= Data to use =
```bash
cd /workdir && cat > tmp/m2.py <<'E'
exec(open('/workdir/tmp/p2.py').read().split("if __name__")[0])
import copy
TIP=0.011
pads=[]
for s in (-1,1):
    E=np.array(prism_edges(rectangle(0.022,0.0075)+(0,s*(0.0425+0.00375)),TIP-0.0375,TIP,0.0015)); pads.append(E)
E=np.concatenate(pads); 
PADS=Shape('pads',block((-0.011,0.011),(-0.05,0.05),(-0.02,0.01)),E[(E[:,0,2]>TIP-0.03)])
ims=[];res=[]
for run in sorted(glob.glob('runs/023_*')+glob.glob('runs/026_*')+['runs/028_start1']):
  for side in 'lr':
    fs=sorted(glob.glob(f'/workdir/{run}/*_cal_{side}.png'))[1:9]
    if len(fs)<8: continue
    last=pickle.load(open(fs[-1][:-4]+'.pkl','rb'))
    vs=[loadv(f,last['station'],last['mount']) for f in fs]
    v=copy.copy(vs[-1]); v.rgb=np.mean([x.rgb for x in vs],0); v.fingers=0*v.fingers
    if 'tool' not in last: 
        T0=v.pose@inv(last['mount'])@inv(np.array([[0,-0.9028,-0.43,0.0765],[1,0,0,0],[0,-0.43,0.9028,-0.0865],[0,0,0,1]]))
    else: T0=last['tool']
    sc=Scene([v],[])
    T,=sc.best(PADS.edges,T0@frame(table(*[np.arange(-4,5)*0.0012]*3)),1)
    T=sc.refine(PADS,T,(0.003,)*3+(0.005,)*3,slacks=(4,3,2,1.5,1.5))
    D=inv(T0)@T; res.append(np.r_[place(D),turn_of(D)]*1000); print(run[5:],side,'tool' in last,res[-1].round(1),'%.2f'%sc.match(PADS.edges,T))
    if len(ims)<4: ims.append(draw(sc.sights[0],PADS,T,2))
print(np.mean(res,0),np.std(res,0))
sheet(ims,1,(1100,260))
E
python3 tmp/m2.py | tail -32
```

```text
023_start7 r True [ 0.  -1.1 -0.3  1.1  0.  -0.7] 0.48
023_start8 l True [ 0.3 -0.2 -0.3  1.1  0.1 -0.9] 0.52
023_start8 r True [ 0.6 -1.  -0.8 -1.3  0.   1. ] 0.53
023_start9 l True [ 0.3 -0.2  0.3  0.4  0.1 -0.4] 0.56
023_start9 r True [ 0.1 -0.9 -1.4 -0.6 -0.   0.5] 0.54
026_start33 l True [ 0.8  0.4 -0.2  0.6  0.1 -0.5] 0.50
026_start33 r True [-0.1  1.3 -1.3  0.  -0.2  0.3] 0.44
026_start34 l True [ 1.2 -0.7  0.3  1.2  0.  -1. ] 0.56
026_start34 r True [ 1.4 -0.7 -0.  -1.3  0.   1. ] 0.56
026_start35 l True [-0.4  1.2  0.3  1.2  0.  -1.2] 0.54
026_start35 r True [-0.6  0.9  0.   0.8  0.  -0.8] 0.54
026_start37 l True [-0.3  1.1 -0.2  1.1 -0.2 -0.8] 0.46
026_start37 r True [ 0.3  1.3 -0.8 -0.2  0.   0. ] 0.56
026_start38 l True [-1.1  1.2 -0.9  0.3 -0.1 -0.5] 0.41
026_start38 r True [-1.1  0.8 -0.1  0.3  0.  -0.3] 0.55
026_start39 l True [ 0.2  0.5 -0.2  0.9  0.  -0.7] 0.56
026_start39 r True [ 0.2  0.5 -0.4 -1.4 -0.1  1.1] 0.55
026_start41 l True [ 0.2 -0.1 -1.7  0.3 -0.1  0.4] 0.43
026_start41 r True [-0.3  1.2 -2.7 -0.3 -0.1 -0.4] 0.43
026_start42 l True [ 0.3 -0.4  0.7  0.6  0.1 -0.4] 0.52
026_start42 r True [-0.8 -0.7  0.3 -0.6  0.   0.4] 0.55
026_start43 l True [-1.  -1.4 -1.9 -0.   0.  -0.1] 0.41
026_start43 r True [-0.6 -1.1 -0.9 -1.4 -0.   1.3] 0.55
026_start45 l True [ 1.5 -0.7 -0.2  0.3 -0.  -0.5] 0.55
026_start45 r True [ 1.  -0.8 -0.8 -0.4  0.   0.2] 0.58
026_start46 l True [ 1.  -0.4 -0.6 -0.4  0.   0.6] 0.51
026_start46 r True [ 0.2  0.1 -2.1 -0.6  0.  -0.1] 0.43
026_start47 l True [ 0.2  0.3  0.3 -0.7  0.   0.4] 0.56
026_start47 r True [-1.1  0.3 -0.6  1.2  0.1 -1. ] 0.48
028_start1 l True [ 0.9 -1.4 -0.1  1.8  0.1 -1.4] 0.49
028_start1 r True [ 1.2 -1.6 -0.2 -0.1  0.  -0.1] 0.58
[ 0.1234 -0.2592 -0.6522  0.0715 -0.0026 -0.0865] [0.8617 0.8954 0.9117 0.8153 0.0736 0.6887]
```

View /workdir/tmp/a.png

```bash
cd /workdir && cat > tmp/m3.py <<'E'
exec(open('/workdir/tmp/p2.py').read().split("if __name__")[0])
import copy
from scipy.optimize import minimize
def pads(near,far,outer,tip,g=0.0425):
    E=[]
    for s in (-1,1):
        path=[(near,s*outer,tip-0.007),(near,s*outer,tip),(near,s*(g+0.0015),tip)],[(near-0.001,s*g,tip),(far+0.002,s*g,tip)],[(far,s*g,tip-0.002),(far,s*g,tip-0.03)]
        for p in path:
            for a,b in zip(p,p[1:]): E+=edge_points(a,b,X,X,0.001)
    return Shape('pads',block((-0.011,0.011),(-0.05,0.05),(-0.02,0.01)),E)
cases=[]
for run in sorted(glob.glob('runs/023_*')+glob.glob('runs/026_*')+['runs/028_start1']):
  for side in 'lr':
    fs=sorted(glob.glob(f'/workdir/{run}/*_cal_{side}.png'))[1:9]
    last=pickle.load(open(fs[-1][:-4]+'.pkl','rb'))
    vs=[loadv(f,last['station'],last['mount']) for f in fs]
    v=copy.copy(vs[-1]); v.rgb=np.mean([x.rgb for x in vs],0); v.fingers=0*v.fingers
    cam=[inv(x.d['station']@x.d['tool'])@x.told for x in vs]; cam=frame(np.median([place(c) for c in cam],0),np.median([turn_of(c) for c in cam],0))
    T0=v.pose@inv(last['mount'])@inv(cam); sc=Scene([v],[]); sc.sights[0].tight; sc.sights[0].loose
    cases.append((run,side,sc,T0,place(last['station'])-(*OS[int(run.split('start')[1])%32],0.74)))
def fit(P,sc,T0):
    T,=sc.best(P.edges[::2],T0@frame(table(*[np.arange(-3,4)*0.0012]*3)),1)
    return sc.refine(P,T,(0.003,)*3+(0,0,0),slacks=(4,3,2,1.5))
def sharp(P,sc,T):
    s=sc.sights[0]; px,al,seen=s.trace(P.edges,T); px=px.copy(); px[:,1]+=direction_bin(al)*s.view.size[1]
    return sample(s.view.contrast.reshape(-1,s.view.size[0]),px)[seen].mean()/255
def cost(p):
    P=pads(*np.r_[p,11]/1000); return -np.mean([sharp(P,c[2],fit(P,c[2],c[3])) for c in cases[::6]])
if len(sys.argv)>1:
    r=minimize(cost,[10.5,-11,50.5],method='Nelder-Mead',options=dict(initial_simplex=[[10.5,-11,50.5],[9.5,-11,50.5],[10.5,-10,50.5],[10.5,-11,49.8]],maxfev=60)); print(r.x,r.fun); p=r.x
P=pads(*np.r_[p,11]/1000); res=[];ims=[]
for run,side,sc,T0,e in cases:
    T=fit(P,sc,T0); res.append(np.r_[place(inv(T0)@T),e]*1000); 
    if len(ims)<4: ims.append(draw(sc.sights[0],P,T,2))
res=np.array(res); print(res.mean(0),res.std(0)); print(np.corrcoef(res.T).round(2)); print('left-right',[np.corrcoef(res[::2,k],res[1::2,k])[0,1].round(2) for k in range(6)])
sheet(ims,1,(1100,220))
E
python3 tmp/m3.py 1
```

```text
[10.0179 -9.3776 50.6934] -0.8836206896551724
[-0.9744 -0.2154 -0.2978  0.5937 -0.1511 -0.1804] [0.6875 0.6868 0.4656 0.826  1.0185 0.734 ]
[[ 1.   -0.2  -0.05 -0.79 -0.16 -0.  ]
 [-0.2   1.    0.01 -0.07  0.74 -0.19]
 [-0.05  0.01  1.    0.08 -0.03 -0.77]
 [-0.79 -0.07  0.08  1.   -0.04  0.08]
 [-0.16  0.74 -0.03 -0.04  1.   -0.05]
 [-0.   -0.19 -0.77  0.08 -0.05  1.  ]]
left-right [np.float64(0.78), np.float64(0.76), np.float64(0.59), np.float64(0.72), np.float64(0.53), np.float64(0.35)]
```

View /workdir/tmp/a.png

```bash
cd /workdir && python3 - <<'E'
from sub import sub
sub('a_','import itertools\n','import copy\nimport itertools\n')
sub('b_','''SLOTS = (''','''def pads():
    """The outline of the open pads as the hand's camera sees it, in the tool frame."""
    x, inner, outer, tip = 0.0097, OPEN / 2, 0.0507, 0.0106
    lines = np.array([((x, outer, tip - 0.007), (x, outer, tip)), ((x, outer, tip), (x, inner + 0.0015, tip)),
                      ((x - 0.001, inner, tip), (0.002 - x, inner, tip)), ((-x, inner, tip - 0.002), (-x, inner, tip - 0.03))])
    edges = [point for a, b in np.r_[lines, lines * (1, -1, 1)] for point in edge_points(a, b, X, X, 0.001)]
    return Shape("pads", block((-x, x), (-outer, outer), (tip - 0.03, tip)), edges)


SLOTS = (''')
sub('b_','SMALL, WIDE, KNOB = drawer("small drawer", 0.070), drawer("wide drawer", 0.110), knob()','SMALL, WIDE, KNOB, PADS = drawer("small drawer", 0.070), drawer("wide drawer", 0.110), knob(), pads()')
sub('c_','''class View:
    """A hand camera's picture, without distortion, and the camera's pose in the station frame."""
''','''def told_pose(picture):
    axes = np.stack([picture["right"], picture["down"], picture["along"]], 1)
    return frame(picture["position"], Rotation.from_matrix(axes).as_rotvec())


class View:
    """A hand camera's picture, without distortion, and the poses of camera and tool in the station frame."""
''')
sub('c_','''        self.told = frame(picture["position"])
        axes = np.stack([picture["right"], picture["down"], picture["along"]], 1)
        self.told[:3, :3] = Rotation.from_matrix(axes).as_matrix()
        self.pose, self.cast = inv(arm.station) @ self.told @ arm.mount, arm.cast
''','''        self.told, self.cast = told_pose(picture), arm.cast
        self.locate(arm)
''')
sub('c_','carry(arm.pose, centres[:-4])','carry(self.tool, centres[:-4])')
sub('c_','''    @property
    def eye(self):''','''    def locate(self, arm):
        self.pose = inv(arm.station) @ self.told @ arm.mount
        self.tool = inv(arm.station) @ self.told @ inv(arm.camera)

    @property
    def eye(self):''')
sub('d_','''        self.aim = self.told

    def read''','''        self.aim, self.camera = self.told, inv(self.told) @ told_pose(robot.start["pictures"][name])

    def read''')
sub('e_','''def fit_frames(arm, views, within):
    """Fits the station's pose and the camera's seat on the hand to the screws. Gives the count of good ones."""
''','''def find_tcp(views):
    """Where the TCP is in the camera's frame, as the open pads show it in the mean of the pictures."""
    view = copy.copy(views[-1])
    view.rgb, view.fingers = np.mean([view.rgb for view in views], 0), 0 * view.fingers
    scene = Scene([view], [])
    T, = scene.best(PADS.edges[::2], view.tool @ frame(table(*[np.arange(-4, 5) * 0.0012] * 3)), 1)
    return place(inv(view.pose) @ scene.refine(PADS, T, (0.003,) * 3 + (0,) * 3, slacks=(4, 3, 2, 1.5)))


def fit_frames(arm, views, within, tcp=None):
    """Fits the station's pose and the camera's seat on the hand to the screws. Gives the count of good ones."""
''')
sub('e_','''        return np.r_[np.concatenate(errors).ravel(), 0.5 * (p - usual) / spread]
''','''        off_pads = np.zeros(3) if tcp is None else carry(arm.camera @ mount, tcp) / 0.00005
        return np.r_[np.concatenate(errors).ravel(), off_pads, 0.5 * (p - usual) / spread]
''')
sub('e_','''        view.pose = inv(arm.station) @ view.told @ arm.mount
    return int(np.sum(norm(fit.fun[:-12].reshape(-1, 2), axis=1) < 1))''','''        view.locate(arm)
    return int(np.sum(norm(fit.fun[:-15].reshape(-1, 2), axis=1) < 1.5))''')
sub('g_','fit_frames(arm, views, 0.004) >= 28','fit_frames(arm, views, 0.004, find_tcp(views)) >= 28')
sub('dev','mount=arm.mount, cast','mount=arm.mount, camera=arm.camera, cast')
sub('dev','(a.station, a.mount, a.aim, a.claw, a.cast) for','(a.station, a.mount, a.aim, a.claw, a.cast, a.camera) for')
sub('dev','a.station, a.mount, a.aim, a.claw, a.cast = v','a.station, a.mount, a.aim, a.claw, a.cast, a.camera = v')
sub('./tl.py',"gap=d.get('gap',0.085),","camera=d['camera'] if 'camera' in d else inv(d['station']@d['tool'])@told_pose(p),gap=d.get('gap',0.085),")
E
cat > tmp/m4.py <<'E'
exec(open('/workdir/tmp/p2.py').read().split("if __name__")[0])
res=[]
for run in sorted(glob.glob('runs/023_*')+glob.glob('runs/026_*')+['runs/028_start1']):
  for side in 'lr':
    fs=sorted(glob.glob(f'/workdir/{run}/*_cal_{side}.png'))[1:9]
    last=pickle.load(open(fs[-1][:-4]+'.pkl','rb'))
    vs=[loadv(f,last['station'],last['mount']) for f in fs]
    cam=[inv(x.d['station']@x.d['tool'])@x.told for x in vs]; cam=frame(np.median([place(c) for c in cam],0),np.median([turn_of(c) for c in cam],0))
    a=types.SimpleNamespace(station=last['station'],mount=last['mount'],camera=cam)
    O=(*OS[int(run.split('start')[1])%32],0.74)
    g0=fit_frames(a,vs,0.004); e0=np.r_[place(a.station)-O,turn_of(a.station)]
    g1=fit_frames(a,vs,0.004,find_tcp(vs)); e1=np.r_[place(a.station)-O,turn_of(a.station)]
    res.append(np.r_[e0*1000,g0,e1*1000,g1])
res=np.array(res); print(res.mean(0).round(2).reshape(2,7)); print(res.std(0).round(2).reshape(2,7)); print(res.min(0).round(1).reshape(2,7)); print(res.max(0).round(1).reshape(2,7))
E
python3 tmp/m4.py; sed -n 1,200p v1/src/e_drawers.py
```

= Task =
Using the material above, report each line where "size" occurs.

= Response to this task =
    s=sc.sights[0]; px,al,seen=s.trace(P.edges,T); px=px.copy(); px[:,1]+=direction_bin(al)*s.view.size[1]
    return sample(s.view.contrast.reshape(-1,s.view.size[0]),px)[seen].mean()/255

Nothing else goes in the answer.